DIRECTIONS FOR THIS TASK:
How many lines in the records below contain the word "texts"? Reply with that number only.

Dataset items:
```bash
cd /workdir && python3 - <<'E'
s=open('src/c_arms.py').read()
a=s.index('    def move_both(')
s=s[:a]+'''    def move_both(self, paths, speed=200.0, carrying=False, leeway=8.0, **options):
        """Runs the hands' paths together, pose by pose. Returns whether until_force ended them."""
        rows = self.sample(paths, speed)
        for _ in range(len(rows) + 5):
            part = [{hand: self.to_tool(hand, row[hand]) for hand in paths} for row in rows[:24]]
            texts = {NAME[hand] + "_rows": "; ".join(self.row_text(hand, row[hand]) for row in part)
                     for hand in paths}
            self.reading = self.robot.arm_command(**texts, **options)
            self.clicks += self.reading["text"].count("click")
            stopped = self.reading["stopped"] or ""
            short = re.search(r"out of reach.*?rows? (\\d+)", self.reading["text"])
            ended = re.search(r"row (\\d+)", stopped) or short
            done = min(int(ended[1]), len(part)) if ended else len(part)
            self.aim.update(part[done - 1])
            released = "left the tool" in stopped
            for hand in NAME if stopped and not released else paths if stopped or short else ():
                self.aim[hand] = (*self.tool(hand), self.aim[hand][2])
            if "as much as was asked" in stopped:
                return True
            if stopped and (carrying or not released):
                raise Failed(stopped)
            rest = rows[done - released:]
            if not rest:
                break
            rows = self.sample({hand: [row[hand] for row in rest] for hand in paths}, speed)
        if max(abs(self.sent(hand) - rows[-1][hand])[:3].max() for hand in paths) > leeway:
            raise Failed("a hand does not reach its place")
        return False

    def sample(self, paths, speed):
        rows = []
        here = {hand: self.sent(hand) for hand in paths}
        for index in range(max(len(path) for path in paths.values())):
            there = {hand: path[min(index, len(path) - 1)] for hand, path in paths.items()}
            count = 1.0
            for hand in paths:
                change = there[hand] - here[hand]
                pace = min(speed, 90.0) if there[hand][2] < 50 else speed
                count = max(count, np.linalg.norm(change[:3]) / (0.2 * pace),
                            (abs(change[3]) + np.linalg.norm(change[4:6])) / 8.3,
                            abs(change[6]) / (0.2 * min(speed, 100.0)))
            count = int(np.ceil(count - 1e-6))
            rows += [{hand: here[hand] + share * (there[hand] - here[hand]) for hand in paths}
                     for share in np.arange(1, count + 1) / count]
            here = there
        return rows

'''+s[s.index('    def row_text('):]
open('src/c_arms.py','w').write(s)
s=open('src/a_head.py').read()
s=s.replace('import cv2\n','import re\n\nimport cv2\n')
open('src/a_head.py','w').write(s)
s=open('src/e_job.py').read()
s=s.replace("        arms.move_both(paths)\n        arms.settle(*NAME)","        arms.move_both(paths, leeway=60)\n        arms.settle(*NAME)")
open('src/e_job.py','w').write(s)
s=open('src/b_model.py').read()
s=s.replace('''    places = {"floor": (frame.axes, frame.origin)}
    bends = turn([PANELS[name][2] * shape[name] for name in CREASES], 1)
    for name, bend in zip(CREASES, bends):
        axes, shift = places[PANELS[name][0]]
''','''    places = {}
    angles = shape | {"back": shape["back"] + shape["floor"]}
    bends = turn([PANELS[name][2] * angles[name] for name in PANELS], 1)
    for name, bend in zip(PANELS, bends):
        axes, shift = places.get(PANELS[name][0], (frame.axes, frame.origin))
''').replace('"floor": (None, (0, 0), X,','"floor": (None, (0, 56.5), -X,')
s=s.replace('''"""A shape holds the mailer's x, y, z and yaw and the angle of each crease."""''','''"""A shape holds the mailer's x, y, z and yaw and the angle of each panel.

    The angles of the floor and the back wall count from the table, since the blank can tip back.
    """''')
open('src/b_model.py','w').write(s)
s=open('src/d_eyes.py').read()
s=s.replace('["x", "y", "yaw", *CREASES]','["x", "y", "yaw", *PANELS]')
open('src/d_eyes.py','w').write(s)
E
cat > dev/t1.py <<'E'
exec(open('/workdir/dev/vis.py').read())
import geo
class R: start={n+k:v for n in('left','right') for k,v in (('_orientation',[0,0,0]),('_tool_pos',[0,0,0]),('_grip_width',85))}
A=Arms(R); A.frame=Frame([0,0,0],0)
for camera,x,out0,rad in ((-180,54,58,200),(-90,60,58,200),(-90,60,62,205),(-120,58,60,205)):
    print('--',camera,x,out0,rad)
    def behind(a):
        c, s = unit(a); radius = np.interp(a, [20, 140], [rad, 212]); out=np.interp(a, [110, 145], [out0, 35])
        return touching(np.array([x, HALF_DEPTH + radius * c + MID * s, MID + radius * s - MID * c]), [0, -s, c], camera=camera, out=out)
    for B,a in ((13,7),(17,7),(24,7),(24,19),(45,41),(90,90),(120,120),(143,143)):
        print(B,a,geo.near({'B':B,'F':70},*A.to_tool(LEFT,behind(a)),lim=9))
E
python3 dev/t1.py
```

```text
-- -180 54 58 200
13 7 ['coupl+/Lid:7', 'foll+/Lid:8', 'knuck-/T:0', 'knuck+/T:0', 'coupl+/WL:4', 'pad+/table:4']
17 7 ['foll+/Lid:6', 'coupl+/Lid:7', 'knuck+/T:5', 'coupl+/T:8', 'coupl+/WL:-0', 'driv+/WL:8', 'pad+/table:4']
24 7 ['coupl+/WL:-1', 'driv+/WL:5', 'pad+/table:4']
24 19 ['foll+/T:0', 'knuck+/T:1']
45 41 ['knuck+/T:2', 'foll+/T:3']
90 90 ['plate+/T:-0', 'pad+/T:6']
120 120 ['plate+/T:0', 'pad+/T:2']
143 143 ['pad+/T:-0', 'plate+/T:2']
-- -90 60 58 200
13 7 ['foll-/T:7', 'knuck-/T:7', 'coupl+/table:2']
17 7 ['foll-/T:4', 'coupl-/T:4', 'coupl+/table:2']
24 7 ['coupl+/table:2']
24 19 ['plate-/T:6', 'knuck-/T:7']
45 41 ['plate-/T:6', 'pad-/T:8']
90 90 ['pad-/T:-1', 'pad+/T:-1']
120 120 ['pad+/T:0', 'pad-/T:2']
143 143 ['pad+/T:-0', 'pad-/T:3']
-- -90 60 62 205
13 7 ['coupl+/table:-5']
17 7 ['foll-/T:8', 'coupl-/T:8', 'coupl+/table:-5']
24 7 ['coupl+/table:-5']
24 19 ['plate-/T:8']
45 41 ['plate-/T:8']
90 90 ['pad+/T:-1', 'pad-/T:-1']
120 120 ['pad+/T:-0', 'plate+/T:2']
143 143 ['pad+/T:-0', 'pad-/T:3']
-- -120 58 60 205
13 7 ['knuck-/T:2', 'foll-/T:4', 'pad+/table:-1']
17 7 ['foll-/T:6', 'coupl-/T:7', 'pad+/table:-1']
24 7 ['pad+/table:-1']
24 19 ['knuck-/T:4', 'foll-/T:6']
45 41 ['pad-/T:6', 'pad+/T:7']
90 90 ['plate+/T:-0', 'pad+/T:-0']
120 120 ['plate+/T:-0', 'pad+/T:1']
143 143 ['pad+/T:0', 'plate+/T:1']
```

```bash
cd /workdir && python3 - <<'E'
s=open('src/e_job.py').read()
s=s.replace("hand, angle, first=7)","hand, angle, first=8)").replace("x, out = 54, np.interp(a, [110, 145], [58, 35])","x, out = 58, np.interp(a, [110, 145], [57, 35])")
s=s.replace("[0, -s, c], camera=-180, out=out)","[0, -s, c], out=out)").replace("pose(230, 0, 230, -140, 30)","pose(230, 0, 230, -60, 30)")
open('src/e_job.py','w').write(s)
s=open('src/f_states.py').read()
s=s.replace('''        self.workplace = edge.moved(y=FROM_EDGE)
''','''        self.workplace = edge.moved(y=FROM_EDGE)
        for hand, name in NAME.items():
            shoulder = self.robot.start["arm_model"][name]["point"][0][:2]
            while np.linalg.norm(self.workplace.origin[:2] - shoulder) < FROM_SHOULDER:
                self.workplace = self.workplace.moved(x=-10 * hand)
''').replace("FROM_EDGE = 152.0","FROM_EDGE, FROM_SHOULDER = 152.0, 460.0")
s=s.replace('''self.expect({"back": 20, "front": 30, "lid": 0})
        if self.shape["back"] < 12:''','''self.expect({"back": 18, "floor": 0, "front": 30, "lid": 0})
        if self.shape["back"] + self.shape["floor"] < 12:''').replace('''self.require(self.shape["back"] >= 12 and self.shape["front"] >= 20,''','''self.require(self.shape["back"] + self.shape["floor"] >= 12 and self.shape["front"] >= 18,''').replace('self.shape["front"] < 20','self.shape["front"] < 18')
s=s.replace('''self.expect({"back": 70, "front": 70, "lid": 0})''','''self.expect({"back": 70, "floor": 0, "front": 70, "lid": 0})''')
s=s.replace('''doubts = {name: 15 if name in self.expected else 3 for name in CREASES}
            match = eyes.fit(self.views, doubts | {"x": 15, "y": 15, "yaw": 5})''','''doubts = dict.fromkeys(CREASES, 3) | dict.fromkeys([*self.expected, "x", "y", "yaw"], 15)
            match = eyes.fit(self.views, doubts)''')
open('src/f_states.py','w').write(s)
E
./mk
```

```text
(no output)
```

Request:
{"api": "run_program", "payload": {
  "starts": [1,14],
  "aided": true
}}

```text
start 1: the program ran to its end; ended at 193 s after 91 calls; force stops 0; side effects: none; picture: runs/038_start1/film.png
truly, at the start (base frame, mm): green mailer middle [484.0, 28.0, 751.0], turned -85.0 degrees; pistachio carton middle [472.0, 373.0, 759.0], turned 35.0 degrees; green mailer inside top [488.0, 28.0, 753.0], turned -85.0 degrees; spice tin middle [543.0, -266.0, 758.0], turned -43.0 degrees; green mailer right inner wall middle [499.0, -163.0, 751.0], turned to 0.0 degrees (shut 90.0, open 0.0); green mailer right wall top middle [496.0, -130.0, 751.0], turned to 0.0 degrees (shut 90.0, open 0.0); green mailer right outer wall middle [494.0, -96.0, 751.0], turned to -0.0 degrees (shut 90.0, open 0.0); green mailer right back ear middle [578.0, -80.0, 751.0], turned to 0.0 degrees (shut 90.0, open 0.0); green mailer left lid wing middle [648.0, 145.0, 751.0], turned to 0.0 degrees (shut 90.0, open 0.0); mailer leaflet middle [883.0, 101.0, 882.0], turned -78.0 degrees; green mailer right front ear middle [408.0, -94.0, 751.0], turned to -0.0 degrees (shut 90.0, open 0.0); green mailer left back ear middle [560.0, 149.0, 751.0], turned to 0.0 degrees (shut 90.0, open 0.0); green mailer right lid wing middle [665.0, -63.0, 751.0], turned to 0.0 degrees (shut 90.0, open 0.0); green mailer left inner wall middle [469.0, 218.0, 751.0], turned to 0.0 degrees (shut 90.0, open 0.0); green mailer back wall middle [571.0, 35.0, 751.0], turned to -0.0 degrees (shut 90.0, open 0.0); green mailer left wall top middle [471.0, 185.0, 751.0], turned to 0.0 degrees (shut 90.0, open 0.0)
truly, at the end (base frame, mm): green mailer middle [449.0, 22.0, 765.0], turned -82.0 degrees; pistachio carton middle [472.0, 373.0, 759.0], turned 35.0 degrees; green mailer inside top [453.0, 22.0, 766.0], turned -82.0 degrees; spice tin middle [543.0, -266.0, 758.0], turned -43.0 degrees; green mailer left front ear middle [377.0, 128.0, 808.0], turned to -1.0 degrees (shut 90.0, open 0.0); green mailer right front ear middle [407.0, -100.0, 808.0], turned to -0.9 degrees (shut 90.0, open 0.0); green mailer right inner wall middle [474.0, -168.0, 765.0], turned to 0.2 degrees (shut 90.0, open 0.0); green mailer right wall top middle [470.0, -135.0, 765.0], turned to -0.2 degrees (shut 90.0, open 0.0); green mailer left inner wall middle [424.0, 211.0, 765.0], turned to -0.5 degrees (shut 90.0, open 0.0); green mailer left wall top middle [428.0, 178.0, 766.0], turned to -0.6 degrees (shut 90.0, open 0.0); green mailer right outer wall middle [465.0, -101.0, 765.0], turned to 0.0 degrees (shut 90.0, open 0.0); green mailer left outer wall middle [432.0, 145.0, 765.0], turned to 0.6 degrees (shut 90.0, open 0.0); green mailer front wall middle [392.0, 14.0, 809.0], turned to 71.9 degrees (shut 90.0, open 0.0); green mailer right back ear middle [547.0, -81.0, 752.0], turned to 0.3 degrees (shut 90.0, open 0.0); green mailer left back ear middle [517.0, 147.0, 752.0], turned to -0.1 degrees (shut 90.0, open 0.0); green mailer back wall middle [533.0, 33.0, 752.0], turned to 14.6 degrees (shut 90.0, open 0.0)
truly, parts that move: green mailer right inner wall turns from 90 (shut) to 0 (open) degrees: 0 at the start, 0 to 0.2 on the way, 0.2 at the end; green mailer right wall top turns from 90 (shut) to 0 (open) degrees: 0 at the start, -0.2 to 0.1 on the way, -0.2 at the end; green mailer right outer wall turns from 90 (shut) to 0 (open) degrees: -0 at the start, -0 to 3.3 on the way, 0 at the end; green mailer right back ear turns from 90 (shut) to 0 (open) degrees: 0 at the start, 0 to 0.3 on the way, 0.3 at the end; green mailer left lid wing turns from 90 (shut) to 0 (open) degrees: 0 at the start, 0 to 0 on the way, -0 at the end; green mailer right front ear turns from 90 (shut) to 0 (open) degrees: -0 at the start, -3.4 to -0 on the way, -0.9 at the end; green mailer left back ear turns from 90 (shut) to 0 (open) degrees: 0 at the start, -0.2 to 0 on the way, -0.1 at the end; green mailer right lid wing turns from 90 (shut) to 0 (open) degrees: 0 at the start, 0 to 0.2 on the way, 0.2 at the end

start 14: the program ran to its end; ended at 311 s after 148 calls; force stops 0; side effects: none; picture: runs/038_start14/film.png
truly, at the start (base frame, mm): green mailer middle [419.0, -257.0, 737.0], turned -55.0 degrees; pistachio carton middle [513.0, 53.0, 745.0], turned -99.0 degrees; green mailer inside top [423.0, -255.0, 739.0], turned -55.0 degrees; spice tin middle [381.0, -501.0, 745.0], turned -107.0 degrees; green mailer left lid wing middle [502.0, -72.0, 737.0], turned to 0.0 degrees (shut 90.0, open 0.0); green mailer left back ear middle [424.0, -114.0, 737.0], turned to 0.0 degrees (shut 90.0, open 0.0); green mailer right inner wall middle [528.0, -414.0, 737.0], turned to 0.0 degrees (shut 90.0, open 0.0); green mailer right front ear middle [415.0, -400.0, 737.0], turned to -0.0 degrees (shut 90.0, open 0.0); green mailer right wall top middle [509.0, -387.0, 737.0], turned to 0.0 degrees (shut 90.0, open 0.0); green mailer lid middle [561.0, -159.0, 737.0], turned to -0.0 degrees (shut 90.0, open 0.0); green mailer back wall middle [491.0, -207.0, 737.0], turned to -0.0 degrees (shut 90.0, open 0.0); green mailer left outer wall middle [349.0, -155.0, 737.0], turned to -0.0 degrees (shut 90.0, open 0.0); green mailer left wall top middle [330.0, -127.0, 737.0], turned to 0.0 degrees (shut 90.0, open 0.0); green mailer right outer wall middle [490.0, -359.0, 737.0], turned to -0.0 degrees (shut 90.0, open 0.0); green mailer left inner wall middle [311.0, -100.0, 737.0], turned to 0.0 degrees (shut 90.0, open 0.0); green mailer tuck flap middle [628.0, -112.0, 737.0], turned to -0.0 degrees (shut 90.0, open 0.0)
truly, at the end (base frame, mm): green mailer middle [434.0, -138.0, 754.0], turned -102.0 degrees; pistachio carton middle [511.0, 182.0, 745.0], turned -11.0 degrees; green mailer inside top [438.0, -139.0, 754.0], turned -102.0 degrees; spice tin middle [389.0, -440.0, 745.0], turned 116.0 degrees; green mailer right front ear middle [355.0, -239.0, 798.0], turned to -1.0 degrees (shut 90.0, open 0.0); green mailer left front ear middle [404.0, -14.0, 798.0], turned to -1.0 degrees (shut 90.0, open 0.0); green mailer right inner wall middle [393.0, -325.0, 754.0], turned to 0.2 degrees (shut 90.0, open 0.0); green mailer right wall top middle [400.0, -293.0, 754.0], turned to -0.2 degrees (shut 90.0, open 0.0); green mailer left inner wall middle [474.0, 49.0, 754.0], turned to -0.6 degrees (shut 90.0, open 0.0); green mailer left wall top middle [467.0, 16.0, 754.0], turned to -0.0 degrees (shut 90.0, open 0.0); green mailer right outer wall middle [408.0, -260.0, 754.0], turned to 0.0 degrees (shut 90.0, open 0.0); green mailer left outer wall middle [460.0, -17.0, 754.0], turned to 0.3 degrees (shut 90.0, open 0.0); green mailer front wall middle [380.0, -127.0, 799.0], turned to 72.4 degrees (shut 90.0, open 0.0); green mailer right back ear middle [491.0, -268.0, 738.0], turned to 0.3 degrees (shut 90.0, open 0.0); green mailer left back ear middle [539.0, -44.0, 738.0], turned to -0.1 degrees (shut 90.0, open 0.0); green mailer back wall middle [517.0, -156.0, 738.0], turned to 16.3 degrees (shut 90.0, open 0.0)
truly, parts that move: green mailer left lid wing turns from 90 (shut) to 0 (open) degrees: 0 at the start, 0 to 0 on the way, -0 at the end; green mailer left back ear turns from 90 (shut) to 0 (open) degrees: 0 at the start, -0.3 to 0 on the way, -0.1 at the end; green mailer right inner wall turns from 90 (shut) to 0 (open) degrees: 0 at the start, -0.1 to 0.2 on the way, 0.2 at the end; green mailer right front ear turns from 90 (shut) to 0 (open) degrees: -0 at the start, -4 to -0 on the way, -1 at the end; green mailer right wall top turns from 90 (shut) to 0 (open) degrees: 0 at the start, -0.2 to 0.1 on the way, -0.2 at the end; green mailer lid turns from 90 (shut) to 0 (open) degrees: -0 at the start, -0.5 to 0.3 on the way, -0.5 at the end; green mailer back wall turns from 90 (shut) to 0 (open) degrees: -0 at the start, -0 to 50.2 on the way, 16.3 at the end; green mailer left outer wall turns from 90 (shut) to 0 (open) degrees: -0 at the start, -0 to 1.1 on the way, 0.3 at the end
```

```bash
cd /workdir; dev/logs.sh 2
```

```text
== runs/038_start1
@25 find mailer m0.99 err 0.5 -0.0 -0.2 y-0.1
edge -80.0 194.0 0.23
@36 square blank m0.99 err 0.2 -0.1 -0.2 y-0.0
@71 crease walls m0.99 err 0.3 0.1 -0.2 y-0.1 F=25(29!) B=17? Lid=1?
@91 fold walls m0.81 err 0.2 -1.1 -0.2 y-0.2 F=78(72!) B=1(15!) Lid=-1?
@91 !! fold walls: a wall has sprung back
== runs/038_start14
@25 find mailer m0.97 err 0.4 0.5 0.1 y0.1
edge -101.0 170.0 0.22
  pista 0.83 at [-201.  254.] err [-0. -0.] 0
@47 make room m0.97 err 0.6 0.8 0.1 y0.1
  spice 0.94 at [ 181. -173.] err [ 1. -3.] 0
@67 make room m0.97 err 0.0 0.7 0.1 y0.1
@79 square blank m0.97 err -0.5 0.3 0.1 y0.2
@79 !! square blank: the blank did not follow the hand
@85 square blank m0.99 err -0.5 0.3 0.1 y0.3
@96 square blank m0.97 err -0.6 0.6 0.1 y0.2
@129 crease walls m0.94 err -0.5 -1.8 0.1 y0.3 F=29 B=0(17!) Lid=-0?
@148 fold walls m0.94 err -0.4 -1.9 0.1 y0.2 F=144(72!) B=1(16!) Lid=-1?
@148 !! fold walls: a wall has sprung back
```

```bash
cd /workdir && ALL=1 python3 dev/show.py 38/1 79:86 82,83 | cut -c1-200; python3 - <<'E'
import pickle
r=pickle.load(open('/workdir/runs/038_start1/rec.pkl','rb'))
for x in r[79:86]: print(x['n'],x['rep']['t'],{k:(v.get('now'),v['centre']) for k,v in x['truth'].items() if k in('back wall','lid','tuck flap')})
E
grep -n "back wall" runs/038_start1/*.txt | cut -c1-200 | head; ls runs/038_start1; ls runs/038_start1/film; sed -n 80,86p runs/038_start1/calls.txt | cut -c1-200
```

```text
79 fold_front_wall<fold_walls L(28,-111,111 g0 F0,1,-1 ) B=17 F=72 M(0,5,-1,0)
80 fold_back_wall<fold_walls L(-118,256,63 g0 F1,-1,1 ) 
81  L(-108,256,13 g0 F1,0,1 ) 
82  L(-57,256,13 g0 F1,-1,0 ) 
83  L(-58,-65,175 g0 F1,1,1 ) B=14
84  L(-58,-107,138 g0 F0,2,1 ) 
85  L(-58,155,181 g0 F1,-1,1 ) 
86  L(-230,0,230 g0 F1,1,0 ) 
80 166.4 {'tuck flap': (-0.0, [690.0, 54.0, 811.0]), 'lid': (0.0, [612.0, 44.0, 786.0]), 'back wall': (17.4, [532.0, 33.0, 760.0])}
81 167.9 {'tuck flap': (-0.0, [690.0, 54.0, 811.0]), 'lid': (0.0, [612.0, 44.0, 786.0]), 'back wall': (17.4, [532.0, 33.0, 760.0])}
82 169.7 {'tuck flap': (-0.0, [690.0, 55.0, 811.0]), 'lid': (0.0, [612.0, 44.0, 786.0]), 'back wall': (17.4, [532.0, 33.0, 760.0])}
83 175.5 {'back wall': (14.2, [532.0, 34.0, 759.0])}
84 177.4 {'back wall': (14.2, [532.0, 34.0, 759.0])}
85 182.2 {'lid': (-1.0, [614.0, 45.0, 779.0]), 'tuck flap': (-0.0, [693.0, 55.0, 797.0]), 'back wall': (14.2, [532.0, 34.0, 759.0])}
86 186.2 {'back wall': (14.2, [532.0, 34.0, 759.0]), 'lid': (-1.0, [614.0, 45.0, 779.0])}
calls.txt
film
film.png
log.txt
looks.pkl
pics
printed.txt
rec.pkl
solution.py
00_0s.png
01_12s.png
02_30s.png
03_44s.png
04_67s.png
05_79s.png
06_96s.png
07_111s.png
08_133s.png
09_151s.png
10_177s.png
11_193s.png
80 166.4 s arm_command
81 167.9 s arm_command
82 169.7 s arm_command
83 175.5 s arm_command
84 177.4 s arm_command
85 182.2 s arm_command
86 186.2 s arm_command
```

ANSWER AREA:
2